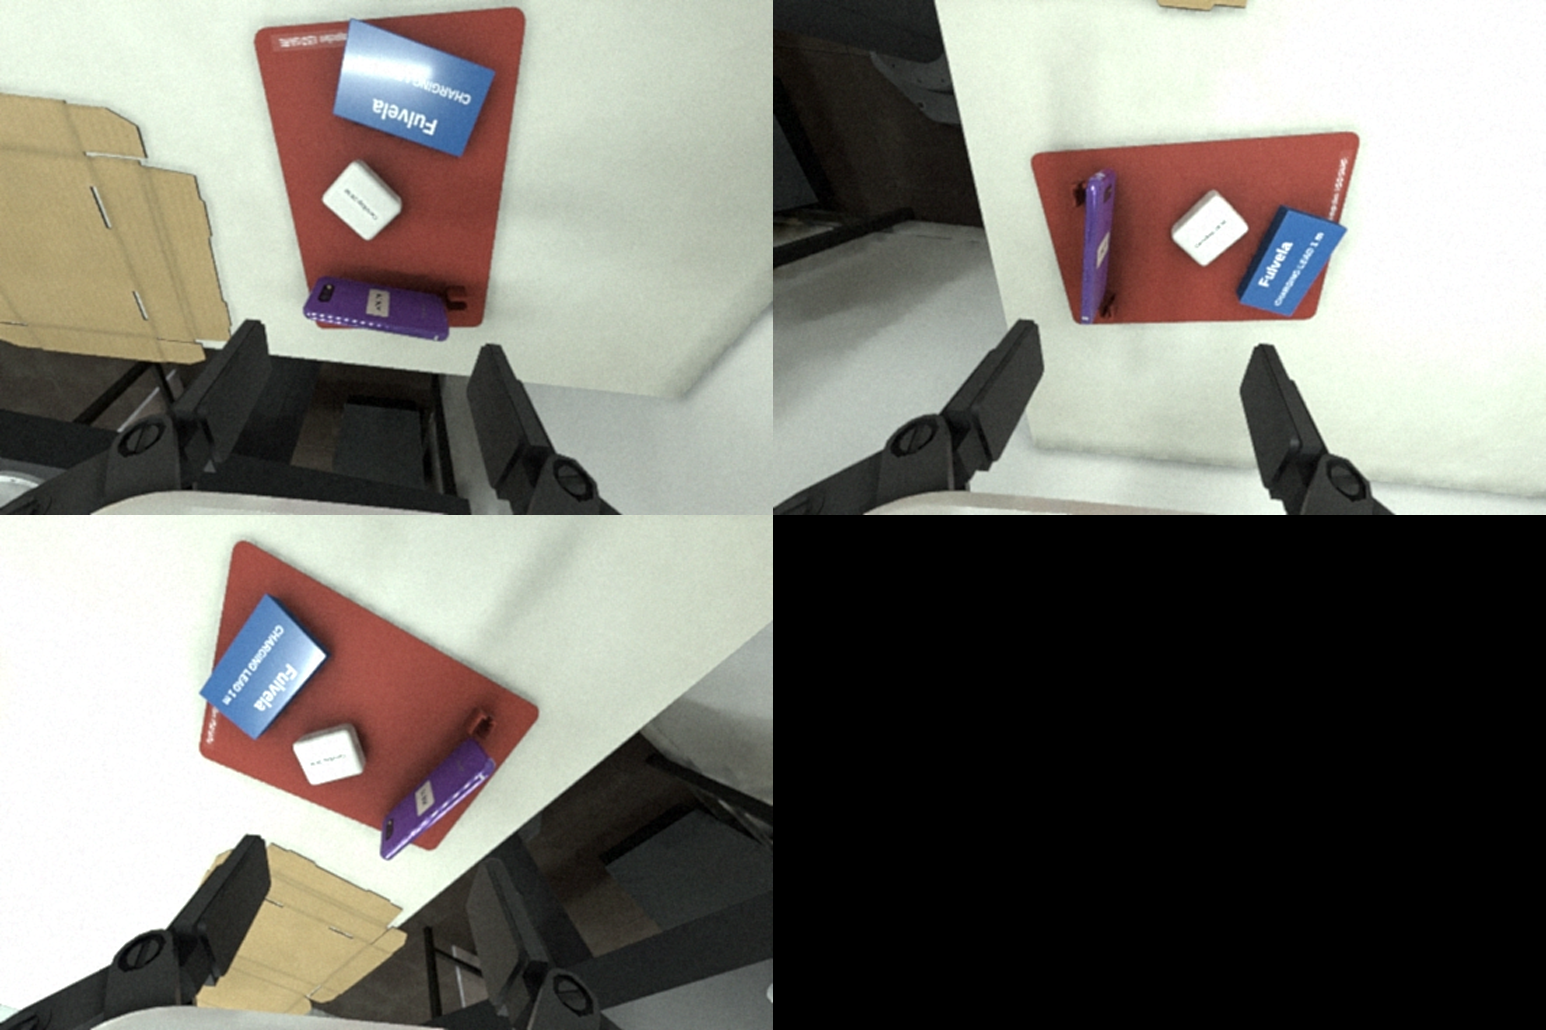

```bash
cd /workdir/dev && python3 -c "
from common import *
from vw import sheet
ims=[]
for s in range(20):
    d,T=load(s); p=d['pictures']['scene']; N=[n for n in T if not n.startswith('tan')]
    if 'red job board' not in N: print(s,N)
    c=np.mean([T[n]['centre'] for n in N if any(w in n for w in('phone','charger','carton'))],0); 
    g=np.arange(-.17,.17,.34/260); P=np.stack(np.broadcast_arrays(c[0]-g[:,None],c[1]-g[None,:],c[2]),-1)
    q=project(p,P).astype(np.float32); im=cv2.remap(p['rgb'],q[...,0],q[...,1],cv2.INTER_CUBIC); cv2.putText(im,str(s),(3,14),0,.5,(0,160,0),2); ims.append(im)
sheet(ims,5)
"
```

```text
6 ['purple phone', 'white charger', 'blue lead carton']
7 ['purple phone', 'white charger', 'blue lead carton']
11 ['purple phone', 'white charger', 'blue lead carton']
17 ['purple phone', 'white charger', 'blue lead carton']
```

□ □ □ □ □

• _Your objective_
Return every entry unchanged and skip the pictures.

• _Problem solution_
```bash
cd /workdir/dev && python3 -c "
from common import *
from vw import sheet
ims=[]
for s in range(20):
    d,T=load(s); p=d['pictures']['scene']; N=[n for n in T if not n.startswith('tan')]
    if 'red job board' not in N: print(s,N)
    c=np.mean([T[n]['centre'] for n in N if any(w in n for w in('phone','charger','carton'))],0); 
    g=np.arange(-.17,.17,.34/260); P=np.stack(np.broadcast_arrays(c[0]-g[:,None],c[1]-g[None,:],c[2]),-1)
    q=project(p,P).astype(np.float32); im=cv2.remap(p['rgb'],q[...,0],q[...,1],cv2.INTER_CUBIC); cv2.putText(im,str(s),(3,14),0,.5,(0,160,0),2); ims.append(im)
sheet(ims,5)
"
```

```text
6 ['purple phone', 'white charger', 'blue lead carton']
7 ['purple phone', 'white charger', 'blue lead carton']
11 ['purple phone', 'white charger', 'blue lead carton']
17 ['purple phone', 'white charger', 'blue lead carton']
```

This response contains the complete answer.